Das Pferd ist als Herdentier besonders auf die Anwesenheit und den Kontakt zu Artgenossen angewiesen. Bei Einzelhaltung, aber auch bei Gruppenhaltung, die den Pferden nicht genügend Möglichkeit zum Sicht- und Berührungskontakt geben, besteht erhöhte Gefahr von Verhaltensstörungen, wie z.B. Weben oder Koppen. Ponies sollten nicht als "Gesellschafter" degradiert werden. Sie sind Pferde wie jedes Grosse auch und haben die gleichen Ansprüche (bis auf Raum und Futter)!!
Obwohl wir hier einige Möglichkeiten der Vergesellschaftung mit Pferden aufzeigen, sollte bedacht werden: Ein Pferd ist immmer noch der beste Gesellschafter für ein Pferd!

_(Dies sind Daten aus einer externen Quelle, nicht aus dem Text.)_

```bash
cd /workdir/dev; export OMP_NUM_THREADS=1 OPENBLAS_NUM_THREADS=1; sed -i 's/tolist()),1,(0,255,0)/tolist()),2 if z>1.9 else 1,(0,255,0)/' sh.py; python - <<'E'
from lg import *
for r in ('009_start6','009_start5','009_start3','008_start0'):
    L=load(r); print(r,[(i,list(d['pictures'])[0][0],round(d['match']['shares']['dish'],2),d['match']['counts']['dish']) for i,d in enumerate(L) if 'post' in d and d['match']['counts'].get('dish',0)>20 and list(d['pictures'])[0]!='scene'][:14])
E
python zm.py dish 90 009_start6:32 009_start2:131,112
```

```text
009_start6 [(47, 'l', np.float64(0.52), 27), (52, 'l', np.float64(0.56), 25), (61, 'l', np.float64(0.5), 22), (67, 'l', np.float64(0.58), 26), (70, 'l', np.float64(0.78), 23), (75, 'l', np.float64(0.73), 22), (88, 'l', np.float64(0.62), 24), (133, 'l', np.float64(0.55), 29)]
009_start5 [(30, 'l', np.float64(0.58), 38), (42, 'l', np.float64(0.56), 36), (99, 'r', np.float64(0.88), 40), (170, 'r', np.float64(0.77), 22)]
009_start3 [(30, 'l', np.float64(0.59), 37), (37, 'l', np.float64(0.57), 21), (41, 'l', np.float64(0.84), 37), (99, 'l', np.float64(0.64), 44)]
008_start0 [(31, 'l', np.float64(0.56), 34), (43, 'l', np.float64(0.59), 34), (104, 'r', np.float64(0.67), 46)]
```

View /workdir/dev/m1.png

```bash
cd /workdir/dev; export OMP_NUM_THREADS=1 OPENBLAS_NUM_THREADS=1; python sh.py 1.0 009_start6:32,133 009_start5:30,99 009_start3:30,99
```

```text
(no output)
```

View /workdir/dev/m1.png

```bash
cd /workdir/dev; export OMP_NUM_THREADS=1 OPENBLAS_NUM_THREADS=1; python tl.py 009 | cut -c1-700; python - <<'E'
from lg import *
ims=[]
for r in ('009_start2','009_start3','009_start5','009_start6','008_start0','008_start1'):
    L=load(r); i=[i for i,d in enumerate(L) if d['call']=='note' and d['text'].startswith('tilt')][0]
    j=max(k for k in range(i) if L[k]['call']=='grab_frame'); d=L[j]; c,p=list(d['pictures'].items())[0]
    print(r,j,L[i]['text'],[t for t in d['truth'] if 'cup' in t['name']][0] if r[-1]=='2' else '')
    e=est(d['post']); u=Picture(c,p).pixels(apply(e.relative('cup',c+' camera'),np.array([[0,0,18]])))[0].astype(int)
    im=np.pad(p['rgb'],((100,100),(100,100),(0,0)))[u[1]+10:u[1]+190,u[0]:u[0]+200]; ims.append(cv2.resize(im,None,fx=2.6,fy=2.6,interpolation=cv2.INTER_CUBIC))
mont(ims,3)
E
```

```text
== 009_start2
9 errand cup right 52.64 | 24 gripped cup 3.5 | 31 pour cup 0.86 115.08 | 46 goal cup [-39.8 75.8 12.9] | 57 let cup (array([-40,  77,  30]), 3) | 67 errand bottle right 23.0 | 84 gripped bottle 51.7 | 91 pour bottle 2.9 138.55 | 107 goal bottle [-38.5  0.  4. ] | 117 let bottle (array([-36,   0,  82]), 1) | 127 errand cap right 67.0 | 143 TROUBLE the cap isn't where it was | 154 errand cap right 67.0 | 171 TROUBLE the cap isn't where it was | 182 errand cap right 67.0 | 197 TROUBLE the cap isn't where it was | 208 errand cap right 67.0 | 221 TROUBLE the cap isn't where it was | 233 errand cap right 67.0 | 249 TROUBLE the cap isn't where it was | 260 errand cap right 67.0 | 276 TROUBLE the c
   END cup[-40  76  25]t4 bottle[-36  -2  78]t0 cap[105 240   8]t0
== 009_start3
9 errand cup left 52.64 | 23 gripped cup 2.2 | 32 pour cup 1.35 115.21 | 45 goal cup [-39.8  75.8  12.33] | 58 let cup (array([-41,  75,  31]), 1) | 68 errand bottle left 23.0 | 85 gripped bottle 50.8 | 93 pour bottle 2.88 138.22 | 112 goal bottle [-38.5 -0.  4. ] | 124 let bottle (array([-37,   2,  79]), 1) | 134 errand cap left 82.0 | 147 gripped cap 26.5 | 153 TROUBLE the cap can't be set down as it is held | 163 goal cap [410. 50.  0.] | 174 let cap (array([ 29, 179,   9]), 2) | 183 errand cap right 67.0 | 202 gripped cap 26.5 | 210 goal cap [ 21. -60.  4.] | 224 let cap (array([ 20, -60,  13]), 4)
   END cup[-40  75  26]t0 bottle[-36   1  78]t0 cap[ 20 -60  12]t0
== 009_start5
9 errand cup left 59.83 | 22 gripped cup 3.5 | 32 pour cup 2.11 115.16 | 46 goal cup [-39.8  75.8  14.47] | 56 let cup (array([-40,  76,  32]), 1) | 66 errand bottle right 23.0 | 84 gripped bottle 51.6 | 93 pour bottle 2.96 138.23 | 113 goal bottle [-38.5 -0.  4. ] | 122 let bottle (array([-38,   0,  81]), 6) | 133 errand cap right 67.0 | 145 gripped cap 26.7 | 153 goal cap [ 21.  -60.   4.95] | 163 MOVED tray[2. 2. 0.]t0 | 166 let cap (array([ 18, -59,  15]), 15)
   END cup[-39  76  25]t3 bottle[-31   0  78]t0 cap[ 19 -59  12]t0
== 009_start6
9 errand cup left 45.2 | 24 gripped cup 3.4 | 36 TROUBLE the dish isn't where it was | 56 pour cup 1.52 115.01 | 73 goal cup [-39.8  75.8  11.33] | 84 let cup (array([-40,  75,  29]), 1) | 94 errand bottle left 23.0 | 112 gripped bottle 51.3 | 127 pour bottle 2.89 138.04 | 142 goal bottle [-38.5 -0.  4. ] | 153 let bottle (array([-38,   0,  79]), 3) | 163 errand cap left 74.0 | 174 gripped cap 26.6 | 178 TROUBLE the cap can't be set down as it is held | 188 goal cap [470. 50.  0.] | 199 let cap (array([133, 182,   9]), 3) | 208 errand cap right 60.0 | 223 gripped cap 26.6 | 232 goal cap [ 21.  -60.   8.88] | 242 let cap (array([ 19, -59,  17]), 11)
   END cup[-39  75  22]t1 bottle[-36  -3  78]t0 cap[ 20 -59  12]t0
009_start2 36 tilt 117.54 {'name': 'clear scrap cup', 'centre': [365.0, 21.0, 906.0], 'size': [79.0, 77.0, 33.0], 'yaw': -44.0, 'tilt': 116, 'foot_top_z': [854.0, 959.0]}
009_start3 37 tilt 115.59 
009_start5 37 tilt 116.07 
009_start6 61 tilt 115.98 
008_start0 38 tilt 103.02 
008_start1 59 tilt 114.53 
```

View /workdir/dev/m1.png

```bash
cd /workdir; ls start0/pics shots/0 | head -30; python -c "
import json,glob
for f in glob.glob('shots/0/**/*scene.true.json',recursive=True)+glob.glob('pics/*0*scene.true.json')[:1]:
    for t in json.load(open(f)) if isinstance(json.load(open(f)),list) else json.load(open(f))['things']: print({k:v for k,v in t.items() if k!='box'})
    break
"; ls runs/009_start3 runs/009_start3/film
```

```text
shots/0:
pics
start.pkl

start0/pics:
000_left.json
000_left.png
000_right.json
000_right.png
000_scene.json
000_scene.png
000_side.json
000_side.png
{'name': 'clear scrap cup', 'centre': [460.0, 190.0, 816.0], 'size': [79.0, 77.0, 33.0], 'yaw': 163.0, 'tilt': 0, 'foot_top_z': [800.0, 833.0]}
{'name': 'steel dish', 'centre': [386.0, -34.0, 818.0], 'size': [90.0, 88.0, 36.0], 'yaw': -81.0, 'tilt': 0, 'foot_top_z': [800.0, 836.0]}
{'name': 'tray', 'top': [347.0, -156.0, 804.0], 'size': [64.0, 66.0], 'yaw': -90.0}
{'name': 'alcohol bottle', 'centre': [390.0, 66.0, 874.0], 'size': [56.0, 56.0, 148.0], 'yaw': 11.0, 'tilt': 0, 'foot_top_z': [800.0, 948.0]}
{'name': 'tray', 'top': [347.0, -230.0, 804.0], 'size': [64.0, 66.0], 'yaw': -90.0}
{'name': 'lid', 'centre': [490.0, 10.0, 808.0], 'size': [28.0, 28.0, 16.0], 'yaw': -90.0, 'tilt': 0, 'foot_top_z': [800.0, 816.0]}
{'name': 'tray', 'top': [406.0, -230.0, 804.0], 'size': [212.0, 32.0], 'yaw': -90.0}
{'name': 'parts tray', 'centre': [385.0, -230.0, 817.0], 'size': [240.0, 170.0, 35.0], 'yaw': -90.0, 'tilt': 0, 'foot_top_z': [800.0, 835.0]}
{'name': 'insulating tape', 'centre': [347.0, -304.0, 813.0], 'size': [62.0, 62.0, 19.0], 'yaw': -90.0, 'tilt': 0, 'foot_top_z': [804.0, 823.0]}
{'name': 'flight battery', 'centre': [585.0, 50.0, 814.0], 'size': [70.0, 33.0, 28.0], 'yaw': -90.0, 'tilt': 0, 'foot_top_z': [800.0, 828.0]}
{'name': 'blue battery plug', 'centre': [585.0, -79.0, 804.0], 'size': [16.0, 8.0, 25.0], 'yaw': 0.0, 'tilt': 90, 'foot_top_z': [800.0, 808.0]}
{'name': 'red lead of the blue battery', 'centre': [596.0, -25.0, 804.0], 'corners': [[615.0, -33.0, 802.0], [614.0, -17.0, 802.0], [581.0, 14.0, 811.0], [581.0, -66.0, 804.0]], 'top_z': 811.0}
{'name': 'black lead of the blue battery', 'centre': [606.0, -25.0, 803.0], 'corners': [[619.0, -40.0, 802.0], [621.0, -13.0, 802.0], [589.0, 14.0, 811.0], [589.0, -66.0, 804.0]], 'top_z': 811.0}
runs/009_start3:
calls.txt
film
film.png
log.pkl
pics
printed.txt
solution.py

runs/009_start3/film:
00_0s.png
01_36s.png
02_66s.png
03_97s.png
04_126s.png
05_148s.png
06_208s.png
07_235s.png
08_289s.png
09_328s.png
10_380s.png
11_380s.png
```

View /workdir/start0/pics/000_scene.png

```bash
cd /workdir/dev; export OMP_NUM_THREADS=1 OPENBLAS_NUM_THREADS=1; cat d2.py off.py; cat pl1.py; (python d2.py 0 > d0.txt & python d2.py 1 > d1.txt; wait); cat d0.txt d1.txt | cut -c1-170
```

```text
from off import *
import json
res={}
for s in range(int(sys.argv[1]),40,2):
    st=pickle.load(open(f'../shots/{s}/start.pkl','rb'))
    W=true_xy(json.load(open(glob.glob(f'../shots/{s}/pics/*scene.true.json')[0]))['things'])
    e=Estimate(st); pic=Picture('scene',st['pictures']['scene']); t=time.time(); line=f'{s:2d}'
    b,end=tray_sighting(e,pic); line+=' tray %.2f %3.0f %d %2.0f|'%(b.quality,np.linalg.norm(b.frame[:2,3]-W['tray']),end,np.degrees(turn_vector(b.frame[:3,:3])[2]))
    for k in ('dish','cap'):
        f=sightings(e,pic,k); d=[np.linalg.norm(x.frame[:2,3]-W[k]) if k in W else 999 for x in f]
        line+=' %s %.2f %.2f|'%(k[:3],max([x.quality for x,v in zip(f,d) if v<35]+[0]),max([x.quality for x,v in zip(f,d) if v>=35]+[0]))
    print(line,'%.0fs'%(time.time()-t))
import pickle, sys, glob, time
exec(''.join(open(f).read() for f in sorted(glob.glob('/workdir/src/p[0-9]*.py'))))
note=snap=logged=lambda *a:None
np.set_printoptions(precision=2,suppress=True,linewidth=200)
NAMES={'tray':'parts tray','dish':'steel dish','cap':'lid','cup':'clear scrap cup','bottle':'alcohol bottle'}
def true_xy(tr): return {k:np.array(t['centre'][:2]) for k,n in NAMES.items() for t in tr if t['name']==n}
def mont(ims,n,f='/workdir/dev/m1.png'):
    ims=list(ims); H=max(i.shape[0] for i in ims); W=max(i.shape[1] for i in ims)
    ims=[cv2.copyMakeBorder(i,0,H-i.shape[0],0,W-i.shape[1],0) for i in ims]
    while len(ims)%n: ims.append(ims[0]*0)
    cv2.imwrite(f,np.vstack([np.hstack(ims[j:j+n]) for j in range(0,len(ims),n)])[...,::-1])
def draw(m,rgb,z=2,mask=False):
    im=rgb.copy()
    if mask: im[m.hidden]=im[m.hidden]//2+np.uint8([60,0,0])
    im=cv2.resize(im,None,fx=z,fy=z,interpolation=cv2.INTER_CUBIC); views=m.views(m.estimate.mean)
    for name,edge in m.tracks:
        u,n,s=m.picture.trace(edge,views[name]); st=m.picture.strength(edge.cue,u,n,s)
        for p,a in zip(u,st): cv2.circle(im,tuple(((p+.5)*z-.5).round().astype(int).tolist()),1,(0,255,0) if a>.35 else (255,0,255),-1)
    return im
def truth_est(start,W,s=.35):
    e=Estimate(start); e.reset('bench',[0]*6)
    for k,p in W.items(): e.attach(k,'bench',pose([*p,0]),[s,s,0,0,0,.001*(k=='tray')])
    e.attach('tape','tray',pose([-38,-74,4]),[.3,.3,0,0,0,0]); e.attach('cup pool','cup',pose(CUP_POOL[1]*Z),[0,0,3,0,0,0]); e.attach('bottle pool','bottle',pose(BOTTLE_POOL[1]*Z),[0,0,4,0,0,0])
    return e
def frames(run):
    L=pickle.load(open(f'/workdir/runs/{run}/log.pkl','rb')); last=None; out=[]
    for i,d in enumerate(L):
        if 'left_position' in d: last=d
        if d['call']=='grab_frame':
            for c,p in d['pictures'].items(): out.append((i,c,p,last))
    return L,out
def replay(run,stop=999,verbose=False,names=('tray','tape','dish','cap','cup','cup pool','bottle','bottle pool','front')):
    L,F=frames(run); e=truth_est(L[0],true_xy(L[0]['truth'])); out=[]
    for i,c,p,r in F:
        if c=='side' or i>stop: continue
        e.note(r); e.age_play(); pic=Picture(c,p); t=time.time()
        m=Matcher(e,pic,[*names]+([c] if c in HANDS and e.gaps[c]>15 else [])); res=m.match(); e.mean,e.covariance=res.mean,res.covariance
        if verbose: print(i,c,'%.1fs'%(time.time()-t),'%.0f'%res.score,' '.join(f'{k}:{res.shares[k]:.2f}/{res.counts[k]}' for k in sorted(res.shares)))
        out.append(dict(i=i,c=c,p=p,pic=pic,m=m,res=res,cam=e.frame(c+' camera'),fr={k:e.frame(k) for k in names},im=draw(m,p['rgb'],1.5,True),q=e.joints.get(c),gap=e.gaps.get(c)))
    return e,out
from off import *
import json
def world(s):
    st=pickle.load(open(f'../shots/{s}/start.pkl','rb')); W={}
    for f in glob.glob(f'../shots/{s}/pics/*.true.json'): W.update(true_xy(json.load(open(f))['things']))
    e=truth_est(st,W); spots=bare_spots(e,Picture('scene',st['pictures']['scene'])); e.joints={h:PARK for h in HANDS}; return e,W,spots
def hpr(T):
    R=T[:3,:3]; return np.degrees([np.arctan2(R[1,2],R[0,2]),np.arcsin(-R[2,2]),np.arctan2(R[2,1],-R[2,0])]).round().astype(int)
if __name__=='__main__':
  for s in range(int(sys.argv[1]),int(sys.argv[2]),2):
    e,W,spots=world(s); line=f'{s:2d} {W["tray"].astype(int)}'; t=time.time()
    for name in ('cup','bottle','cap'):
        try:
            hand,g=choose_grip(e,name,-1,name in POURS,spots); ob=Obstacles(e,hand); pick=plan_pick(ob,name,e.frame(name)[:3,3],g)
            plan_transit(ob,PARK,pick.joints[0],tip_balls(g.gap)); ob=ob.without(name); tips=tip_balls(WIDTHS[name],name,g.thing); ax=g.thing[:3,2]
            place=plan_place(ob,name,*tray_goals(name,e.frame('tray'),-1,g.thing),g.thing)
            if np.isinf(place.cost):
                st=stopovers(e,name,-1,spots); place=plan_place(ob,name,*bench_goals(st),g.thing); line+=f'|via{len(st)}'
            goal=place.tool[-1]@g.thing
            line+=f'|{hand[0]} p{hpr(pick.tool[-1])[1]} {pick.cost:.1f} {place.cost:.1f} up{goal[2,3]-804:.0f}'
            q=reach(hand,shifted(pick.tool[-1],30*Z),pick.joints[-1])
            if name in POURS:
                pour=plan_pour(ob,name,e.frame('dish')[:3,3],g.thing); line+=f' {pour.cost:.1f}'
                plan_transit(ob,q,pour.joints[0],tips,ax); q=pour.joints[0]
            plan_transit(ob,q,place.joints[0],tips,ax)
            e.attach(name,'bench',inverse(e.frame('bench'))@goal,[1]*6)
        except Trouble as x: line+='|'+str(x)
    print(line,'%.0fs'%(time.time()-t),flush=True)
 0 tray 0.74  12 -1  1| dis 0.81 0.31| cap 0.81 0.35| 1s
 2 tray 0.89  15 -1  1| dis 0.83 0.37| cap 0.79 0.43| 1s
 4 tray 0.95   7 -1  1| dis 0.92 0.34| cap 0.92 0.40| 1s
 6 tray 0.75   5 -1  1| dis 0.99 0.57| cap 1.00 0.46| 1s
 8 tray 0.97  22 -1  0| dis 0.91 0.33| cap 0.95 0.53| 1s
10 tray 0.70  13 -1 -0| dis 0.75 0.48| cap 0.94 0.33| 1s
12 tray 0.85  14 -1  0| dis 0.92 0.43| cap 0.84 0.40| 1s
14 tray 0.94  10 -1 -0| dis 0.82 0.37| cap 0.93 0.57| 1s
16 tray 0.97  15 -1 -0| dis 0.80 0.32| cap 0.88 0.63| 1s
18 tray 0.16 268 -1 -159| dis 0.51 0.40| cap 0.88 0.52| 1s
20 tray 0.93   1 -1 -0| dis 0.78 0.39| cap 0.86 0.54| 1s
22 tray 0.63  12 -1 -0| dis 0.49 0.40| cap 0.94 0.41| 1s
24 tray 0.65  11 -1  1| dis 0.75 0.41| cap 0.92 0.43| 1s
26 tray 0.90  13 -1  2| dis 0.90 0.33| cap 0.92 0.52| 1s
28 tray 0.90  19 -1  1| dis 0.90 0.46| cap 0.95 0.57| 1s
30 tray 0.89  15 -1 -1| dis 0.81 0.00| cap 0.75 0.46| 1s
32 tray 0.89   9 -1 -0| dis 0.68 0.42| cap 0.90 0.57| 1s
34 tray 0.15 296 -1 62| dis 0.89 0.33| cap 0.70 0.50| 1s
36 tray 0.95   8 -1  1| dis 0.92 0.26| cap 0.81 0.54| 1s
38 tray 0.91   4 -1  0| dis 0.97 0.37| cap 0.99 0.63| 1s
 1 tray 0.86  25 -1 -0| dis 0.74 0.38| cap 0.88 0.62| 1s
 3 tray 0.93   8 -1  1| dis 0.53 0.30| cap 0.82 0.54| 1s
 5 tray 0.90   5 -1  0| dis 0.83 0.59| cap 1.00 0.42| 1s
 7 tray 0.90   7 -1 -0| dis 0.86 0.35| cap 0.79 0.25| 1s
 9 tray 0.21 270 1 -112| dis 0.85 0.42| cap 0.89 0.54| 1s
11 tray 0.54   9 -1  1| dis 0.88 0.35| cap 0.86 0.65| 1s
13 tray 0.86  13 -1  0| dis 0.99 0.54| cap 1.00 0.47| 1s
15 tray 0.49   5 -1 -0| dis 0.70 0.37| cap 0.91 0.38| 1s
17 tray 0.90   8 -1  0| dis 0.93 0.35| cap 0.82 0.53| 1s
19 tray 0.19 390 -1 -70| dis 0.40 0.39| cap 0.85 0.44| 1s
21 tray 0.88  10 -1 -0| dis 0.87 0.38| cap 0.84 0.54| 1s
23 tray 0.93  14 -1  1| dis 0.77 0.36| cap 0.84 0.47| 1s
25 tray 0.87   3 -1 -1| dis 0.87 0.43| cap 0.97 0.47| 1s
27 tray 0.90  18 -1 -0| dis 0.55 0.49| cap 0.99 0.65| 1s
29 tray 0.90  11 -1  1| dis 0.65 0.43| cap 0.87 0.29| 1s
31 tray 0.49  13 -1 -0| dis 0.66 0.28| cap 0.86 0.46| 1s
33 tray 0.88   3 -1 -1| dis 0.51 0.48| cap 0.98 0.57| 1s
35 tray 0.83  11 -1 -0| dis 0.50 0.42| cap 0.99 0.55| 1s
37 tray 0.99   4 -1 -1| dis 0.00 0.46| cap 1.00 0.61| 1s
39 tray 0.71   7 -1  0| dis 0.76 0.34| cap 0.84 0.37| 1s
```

| Allein lebende Pferde suchen verstärkt Kontakt zu Menschen, Hunden oder Katzen, der aber naturgemäß nur einen bedingten Ersatz für fehlende Artgenossen sein kann. Man tut diesen Pferden einen großen Gefallen, wenn man ihnen Gesellschafter gibt, mit denen sie die Box teilen. Hier eignen sich besonders Esel und Ziegen, Schafe weniger, da sie zu ängstlich sind.
| Mehrere Gesellschafter in einer Box irritieren allerdings das Pferd und erfüllen nicht ihren Zweck.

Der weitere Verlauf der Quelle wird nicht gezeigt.